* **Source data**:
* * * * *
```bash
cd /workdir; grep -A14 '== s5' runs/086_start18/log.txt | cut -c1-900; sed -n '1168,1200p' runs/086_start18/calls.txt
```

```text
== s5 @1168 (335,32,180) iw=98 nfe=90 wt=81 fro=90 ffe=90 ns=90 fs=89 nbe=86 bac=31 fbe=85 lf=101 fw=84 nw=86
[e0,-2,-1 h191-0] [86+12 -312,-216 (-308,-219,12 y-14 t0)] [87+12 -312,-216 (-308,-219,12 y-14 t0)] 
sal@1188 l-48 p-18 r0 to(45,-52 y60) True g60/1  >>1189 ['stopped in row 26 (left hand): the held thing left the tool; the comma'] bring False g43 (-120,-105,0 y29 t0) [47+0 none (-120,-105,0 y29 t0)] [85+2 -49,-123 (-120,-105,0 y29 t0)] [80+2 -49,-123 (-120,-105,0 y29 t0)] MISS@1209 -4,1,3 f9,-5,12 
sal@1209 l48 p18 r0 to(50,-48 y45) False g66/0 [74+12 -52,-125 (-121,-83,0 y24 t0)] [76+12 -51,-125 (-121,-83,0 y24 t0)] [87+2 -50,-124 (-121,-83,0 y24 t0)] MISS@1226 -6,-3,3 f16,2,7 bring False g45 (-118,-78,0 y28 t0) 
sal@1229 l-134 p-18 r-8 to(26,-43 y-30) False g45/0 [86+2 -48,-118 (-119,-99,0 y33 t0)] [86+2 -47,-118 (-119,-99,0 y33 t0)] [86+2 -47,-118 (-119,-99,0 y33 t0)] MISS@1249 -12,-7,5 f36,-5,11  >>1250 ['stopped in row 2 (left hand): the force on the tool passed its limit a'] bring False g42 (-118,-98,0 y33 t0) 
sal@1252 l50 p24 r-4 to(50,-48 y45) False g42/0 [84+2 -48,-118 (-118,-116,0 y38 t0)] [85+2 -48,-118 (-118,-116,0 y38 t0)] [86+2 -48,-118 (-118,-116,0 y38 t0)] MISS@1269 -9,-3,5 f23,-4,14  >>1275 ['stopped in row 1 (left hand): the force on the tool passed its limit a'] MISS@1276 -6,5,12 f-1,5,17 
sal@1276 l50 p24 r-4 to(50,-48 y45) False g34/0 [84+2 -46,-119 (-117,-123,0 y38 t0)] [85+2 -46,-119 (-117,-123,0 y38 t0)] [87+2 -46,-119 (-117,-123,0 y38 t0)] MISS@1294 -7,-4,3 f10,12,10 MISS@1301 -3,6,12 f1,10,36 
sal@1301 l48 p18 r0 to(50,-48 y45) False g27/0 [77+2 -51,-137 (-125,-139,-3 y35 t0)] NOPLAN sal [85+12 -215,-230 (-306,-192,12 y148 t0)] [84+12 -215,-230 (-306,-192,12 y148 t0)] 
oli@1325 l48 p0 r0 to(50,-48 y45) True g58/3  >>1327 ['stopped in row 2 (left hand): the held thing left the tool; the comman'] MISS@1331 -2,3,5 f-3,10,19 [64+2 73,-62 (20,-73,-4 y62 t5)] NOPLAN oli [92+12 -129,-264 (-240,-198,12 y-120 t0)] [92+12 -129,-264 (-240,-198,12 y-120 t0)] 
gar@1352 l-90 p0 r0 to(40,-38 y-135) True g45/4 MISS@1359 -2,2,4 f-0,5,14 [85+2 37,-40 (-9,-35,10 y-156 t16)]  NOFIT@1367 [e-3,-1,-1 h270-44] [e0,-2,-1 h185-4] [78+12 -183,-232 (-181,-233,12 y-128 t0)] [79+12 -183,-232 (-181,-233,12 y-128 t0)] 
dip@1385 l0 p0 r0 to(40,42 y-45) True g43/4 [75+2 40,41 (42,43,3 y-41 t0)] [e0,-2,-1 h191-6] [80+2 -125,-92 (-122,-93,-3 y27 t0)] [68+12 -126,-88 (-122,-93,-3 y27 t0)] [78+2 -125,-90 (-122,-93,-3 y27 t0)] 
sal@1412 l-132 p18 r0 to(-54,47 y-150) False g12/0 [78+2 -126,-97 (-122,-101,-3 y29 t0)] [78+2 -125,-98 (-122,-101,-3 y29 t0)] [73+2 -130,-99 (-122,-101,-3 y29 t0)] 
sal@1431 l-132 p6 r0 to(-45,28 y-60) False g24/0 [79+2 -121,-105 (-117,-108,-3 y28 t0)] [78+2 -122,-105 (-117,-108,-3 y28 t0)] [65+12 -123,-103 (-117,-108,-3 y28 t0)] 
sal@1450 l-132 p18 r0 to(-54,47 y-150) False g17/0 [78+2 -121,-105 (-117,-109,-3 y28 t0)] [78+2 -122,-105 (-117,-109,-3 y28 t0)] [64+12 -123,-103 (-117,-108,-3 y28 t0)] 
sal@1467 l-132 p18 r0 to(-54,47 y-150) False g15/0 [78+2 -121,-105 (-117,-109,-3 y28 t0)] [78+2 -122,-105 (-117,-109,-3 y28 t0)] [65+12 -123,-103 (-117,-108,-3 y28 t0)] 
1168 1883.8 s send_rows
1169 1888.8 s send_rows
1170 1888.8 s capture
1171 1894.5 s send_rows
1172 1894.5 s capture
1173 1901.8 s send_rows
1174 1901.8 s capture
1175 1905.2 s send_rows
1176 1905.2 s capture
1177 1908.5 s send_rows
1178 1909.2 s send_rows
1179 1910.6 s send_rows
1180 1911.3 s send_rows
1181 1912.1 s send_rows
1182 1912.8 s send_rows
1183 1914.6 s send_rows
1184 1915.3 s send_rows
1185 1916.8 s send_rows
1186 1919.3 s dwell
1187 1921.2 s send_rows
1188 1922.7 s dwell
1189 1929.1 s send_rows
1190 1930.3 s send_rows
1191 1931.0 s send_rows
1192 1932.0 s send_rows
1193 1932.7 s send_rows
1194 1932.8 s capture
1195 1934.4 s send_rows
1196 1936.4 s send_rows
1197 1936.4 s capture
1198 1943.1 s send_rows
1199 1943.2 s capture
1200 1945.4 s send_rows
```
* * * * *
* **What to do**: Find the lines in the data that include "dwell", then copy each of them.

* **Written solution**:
1186 1919.3 s dwell
1188 1922.7 s dwell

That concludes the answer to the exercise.